In addition to hypertension, proteinuria is a common adverse side effect attributable to the anti-angiogenic agents. VEGF is crucial to the maintenance of normal renal function, and both over- and under-expression of VEGF may disrupt normal glomerular function. The interaction between VEGF generated by podocytes and VEGFR-2 on glomerular ECs is necessary to maintain the integrity of the glomerular slit diaphragm. It has been theorized that reductions in VEGF lead to down regulation of nephrin expression, subsequently resulting in podocyte injury and proteinuria [46]. Experiments in mice with selective heterozygous or homozygous knock-out of podocyte-specific VEGF have demonstrated the absence of a glomerular filtration barrier in null phenotypes and marked glomerular endothelial cell swelling, bloodless glomeruli, and endotheliosis, (similar to kidney findings in preeclampsia), proteinuria, followed by end-stage kidney failure in haplo-insufficient mice [47]. Eremina, et al further noted that glomerular damage preceded hypertension, suggesting that hypertension per se is not the sole determinant of the development of proteinuria, although there is some association. Yang, et al reported that in patients with mRCC treated with bevacizumab, 54% of the patients who developed grade 2 or 3 hypertension, developed grade 2 or 3 proteinuria, and 16% of patients with no or minimal hypertension (grade 0 or 1) developed proteinuria [13]. In the randomized phase III study evaluating capecitabine alone with capecitabine and bevacizumab in those with previously treated breast cancer, the patients who developed proteinuria were more likely to develop hypertension than those patients who did not have proteinuria (47.1% vs 16.9%, p ≤ 0.001) [12].

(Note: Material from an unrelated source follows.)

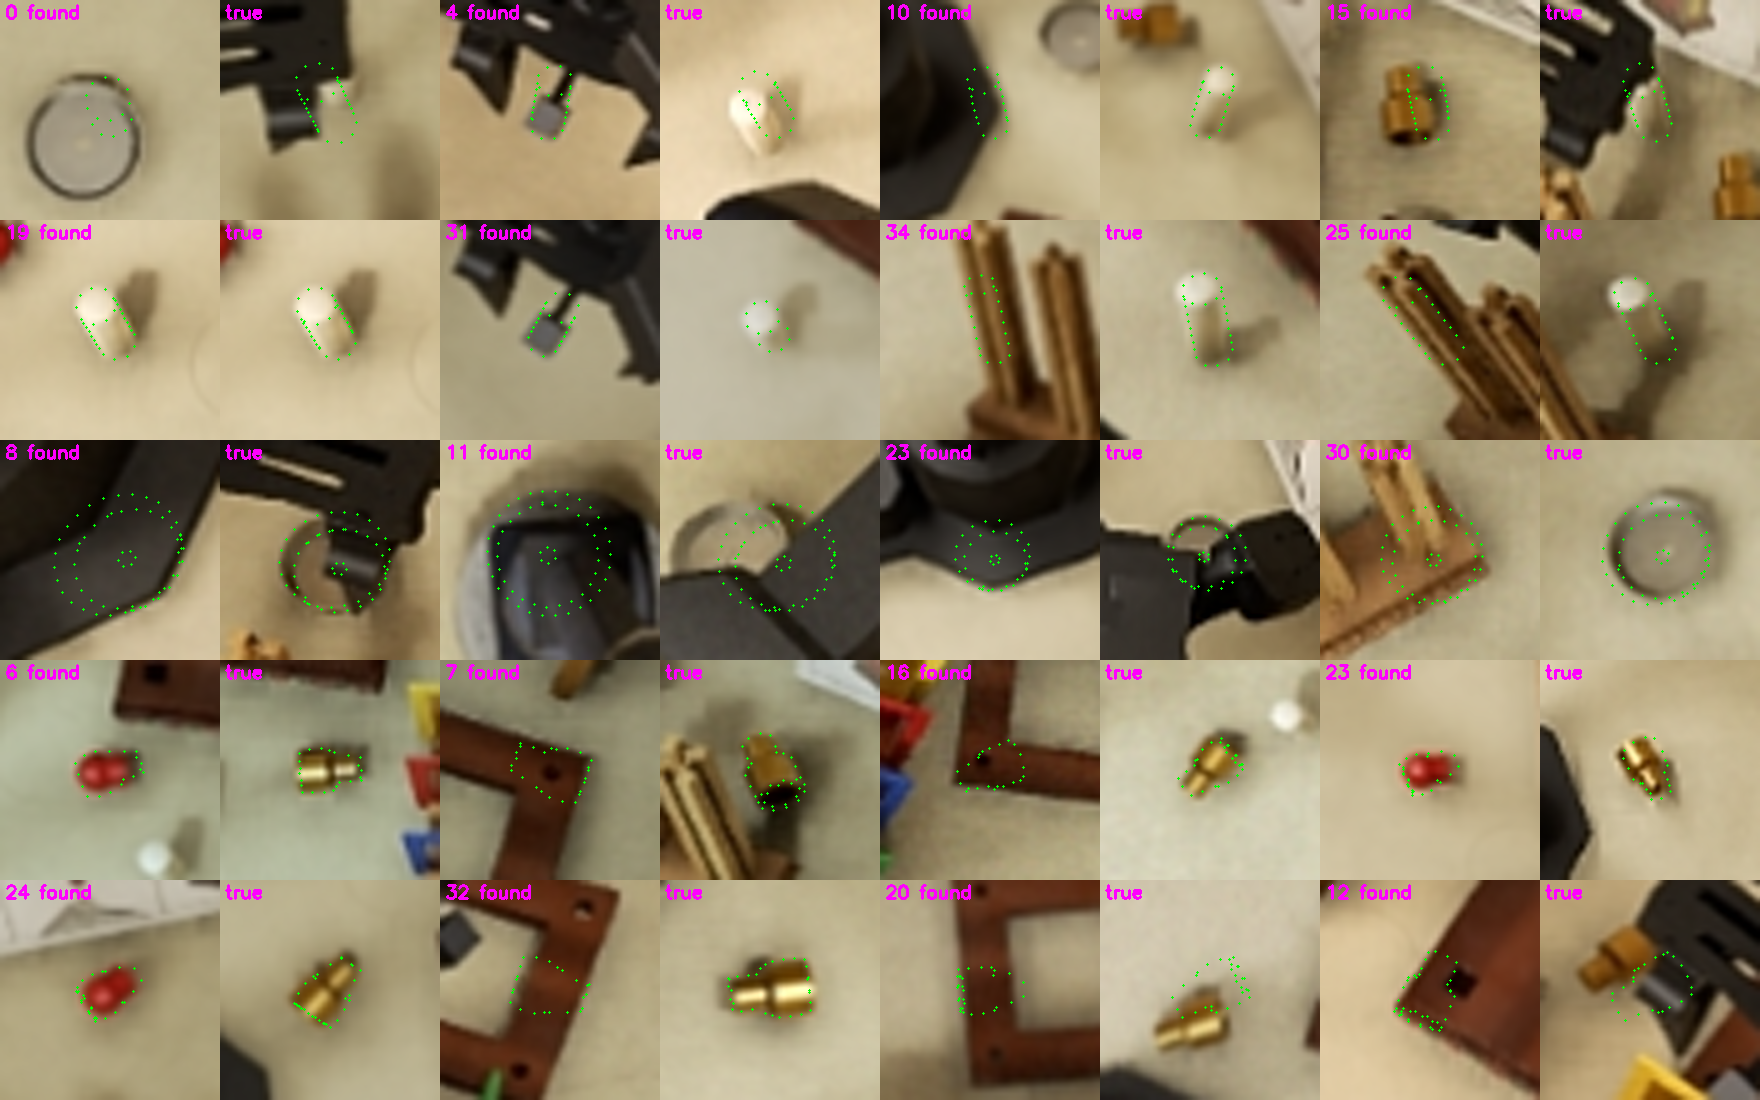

Proteinuria related to bevacizumab, as with hypertension, is dose-dependent and has been reported in 41–63% of patients [8]. Despite the high incidence, most cases are asymptomatic and not severe, with nephrotic range proteinuria (> 3.5 g/day) reported in approximately 6.5% [13]. It has been mentioned in the literature that there appears to be a decreased incidence in proteinuria with the TKIs compared to bevacizumab. However, an accurate incidence is unknown given that proteinuria was not evaluated for in the initial studies. Patel, et al reported that 2.8% of 298 patients treated with either sorafenib or sunitinib developed significant proteinuria, with an average of 3.8 g/day, after a median treatment time of 6 months [48]. In a phase I study of RTKI KRN951, 20% of patients developed dose limiting proteinuria, while all but one patient developed hypertension [49].

Patients receiving concurrent intravenous bisphosphonates and/or non-steroidal analgesics while on anti-VEGF treatment have an increased risk for the development or exacerbation of proteinuria [5, 50]. In the phase III metastatic breast cancer study evaluating capecitabine +/- bevacizumab, the incidence of proteinuria was 33.9% in patients receiving bevacizumab and pamidronate vs. 8.5 % (p < 0.026) in the patients receiving just bevacizumab [12].

Renal Pathology

There have been few renal biopsies performed in patients who develop proteinuria+/- hypertension while on therapy. The most probable cause is that few patients have developed frank nephrotic range proteinuria, and also proteinuria, hypertension, and acute renal insufficiency typically resolve or markedly improve after discontinuation of anti-angiogenic therapy. There are usually otherwise few or no other concerning clinical abnormalities.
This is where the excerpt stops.